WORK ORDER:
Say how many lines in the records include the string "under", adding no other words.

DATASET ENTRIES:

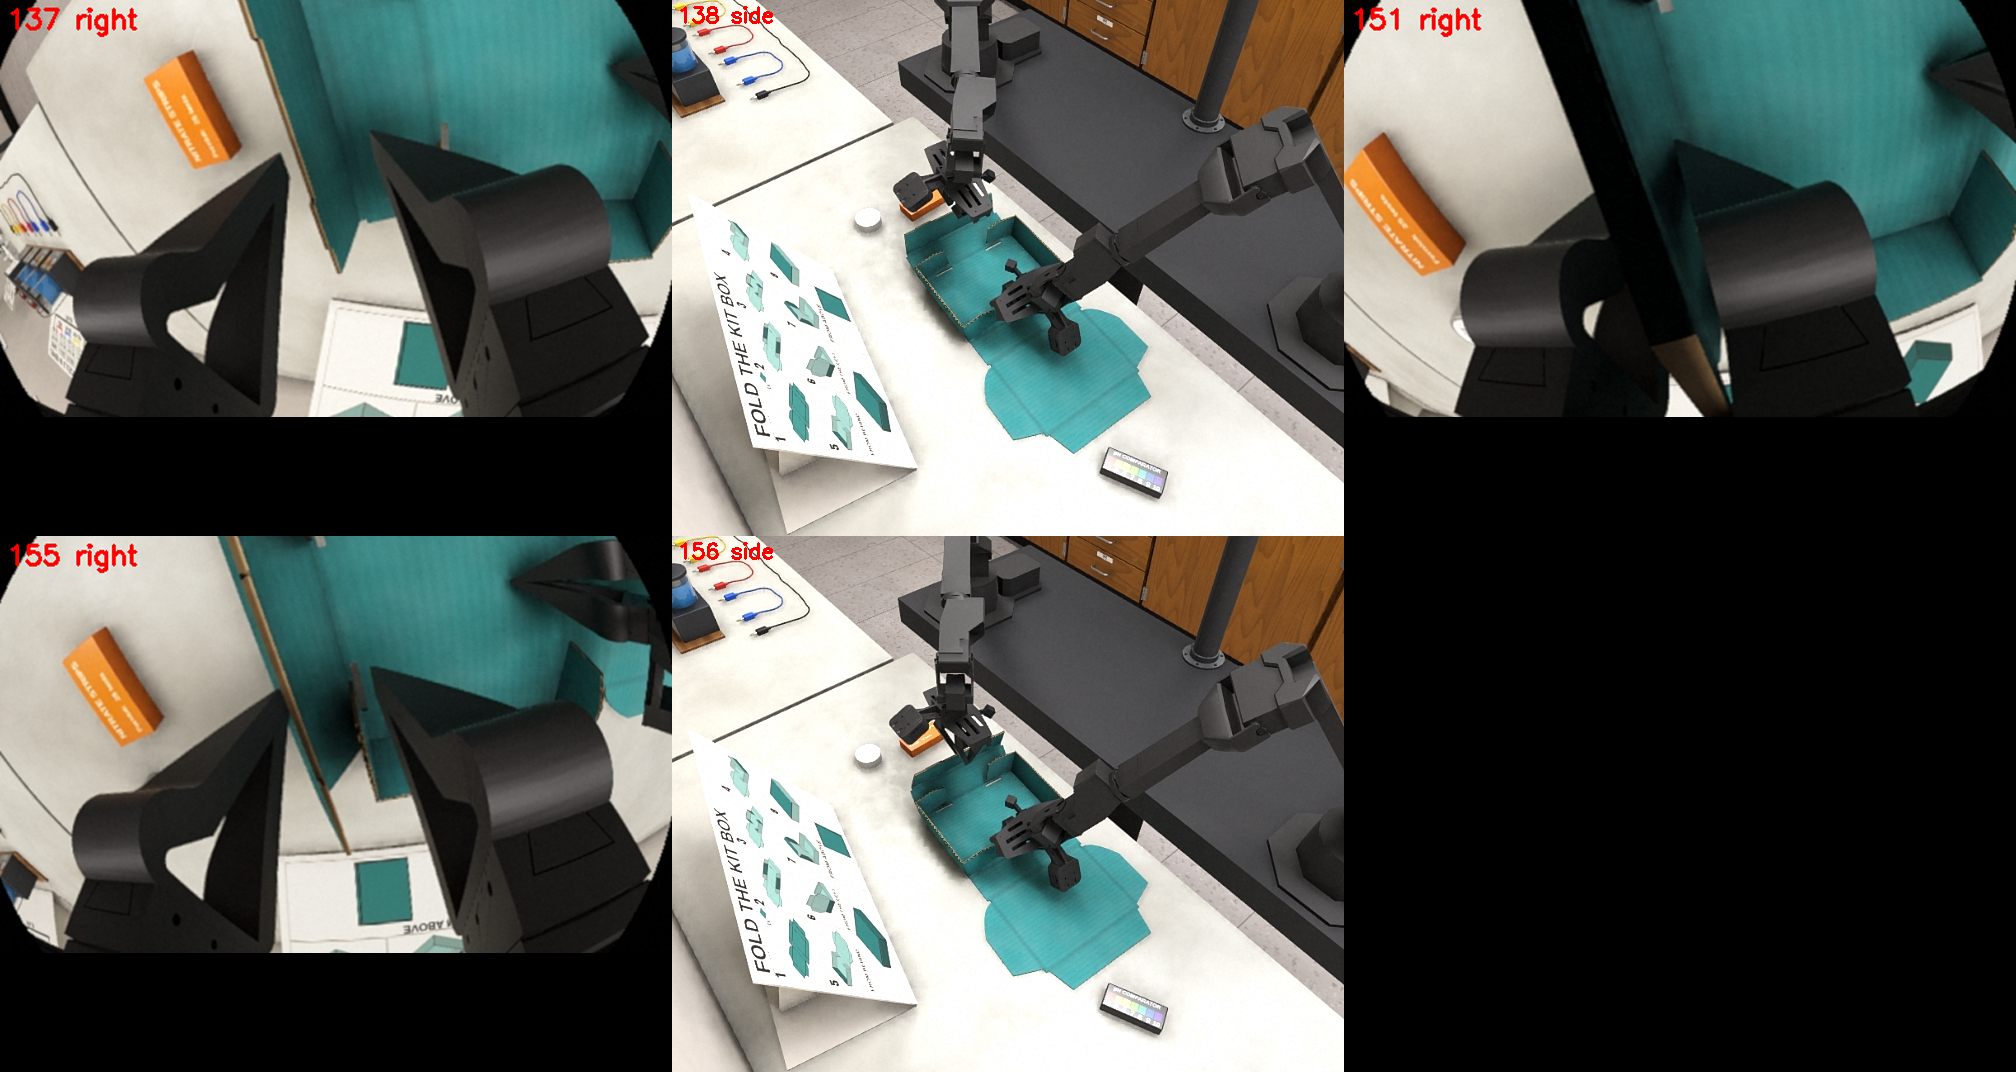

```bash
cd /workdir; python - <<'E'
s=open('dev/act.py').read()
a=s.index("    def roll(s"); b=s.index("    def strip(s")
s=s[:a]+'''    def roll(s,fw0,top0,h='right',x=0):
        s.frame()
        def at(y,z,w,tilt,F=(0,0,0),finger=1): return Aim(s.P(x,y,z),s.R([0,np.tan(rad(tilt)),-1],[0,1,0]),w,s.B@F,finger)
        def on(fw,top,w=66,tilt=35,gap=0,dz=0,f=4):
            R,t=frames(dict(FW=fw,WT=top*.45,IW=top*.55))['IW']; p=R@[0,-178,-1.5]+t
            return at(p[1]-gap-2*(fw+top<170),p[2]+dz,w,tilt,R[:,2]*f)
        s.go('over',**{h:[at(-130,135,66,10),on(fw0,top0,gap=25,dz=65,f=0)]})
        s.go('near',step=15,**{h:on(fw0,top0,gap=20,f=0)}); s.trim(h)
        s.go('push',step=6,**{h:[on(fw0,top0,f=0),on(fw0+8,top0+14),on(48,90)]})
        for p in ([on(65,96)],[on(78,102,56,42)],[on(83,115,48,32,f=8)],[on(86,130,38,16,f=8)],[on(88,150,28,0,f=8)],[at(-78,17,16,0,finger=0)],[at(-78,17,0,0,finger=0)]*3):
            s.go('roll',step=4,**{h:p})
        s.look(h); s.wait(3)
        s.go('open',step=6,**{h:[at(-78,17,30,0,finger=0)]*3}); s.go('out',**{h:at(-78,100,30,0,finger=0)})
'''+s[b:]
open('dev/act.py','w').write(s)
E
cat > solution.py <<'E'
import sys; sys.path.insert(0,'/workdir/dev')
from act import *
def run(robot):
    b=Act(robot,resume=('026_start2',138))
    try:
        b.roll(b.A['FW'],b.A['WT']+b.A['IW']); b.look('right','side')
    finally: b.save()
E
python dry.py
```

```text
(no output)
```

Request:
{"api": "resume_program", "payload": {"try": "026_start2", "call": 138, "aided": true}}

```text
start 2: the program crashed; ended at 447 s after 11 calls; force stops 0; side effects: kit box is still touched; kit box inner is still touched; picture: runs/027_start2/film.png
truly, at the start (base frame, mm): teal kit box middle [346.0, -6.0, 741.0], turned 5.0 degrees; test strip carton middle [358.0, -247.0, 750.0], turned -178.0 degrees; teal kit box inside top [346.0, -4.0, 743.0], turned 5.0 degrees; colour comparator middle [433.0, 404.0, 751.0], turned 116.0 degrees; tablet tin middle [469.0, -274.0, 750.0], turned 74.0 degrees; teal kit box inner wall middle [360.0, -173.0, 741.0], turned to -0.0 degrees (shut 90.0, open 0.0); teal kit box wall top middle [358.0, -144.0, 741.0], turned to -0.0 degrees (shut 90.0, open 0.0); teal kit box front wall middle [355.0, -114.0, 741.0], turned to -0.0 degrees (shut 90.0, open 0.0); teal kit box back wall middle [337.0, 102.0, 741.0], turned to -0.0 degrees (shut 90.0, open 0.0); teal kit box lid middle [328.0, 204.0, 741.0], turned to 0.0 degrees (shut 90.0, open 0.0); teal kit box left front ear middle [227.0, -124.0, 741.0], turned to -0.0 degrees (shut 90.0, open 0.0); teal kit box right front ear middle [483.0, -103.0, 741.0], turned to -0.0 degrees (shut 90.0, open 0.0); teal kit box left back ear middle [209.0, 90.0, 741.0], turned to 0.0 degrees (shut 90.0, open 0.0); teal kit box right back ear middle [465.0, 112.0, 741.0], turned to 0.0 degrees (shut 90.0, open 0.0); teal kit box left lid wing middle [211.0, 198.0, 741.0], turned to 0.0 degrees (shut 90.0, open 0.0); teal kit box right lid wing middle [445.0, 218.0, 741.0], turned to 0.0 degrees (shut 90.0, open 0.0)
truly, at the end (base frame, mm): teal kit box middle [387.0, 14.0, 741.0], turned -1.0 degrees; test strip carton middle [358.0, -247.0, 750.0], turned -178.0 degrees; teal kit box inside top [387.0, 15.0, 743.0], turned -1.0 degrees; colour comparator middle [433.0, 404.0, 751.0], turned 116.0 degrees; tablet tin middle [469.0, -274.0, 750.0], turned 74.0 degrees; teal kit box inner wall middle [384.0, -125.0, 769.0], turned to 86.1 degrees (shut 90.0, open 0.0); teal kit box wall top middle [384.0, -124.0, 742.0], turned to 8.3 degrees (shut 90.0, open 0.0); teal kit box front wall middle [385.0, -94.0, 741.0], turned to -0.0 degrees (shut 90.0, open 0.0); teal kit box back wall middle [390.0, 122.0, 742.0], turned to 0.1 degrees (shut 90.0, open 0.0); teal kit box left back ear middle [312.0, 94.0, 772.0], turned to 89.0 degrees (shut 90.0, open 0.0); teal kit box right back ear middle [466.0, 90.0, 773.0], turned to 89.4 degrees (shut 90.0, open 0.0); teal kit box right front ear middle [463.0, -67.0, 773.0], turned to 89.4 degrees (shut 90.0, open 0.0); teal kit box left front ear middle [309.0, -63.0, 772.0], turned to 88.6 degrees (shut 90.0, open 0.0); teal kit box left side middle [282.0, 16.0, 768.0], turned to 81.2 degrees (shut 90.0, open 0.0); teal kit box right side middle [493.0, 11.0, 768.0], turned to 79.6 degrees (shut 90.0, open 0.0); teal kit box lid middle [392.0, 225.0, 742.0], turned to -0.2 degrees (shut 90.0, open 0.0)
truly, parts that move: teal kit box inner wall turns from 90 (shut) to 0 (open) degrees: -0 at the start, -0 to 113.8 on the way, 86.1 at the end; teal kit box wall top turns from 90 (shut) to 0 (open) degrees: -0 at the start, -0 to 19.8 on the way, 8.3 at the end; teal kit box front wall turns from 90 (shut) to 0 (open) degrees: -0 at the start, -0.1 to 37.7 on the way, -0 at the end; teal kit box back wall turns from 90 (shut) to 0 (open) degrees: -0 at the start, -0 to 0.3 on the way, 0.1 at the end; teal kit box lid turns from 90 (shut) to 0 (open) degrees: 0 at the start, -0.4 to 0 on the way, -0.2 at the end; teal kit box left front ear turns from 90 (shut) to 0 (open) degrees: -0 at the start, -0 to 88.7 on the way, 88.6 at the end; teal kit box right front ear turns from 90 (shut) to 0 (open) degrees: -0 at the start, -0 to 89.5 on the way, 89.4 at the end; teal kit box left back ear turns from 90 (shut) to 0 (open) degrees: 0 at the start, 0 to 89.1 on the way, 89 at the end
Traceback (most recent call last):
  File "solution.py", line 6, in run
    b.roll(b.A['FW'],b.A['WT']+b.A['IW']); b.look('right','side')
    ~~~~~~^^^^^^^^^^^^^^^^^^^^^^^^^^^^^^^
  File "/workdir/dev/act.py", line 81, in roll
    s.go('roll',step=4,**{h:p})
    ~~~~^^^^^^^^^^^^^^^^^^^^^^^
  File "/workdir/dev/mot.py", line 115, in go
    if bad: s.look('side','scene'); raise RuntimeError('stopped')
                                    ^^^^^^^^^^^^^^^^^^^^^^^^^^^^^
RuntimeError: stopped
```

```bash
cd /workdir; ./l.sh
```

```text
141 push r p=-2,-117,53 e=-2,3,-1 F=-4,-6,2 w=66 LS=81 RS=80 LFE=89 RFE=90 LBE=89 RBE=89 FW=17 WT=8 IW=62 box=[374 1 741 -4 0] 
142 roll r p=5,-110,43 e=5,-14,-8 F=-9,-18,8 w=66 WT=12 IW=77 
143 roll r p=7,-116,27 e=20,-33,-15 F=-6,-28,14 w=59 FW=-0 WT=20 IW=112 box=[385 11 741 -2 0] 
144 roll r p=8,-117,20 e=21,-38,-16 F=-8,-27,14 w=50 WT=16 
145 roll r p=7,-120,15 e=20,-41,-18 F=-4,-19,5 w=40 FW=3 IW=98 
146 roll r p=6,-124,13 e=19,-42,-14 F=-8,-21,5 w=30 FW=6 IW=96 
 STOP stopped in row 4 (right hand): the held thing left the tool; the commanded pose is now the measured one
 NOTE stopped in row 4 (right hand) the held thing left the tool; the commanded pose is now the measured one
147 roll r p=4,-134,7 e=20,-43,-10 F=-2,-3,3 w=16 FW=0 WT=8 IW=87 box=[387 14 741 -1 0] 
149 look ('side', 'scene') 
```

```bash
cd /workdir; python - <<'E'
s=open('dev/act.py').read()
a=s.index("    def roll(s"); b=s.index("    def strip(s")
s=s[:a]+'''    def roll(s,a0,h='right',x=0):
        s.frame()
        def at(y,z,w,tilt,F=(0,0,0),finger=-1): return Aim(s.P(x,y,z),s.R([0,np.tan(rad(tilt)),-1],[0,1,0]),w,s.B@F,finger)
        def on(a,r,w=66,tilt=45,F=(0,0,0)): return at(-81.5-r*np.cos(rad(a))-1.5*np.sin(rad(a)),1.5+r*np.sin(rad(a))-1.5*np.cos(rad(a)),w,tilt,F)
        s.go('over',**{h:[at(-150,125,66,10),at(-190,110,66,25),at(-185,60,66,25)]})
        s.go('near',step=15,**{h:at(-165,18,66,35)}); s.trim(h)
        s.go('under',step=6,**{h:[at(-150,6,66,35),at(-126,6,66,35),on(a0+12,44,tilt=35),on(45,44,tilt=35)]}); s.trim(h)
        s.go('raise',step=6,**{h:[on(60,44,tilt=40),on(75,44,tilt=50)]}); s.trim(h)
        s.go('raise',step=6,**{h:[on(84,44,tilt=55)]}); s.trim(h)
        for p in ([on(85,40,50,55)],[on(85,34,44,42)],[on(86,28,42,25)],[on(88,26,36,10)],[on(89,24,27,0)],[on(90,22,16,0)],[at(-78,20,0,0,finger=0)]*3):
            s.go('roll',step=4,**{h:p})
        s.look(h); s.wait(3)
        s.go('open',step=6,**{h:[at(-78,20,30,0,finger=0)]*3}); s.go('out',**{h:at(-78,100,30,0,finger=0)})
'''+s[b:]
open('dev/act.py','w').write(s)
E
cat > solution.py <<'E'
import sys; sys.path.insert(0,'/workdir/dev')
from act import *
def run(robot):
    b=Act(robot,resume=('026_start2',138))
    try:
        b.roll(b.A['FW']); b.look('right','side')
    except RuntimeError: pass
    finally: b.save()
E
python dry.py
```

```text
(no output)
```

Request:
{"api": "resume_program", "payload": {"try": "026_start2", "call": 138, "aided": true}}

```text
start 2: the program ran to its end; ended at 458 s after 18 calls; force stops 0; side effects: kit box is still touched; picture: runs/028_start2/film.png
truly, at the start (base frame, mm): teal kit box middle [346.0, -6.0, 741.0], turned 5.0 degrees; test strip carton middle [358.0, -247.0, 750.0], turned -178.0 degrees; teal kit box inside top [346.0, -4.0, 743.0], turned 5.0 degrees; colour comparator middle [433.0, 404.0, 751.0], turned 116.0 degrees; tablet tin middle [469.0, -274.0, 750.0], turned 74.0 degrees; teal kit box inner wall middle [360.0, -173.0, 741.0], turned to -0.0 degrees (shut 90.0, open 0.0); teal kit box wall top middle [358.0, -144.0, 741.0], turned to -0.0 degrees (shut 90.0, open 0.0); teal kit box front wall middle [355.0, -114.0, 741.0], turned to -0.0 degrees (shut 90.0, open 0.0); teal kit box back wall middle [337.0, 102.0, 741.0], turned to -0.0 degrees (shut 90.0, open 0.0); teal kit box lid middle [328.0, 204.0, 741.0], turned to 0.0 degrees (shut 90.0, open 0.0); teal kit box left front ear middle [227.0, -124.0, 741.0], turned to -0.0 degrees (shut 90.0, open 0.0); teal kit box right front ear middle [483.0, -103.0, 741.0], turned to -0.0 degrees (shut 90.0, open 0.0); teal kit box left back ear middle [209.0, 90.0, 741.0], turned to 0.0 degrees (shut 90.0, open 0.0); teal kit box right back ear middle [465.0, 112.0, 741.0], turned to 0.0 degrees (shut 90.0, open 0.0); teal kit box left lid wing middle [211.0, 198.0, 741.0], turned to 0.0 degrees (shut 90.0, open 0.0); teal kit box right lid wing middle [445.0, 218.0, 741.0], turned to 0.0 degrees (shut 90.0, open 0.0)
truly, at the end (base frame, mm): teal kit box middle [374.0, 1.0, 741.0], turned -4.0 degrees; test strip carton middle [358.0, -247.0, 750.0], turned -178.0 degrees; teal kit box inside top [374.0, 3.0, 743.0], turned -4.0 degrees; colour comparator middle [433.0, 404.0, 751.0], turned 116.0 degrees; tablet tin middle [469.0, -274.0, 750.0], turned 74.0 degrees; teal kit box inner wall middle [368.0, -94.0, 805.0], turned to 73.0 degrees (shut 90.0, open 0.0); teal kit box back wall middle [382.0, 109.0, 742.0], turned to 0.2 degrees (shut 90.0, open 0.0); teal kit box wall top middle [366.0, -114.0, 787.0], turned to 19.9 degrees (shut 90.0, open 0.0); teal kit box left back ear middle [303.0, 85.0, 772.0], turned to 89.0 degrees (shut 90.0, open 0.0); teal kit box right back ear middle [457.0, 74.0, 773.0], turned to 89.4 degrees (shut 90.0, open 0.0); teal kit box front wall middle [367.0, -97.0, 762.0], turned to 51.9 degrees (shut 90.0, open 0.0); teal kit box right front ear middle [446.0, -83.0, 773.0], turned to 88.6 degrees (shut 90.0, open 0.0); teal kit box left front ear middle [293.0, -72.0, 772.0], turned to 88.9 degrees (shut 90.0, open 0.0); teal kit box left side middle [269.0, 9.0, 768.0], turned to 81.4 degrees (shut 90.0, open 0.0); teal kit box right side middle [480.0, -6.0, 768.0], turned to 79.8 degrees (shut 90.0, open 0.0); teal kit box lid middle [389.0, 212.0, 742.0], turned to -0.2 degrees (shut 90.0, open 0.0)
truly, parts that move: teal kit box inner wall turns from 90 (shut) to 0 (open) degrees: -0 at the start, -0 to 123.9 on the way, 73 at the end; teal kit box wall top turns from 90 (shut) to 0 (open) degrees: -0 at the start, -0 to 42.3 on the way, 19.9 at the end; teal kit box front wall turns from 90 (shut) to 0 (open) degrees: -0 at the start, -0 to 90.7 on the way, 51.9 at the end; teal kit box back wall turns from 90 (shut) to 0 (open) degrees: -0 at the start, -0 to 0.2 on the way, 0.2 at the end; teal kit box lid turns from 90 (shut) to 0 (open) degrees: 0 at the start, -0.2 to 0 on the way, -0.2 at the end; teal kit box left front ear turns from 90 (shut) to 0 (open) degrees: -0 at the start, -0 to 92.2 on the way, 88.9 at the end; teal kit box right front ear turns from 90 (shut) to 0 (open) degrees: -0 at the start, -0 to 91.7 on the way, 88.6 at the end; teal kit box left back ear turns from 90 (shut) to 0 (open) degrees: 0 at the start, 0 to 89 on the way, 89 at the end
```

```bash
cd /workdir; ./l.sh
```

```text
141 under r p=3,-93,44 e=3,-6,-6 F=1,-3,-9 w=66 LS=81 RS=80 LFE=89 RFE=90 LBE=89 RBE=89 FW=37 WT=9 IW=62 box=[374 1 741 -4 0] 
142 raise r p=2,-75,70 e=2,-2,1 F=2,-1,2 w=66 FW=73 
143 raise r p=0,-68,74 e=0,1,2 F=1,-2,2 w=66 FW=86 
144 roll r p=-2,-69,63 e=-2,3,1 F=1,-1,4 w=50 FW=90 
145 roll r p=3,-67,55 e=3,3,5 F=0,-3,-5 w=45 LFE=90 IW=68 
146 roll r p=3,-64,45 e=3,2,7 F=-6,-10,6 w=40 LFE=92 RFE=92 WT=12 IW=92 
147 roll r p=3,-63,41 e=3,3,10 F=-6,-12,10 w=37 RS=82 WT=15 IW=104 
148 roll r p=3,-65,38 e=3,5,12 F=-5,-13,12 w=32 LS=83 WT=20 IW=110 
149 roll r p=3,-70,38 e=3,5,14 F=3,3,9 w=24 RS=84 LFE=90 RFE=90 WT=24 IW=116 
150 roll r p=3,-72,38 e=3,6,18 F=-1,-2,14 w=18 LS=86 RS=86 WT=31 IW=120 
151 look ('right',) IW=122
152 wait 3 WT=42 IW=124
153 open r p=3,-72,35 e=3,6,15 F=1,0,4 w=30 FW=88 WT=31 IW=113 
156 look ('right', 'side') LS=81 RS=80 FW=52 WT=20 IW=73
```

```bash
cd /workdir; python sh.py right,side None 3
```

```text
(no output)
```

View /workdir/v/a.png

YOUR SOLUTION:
2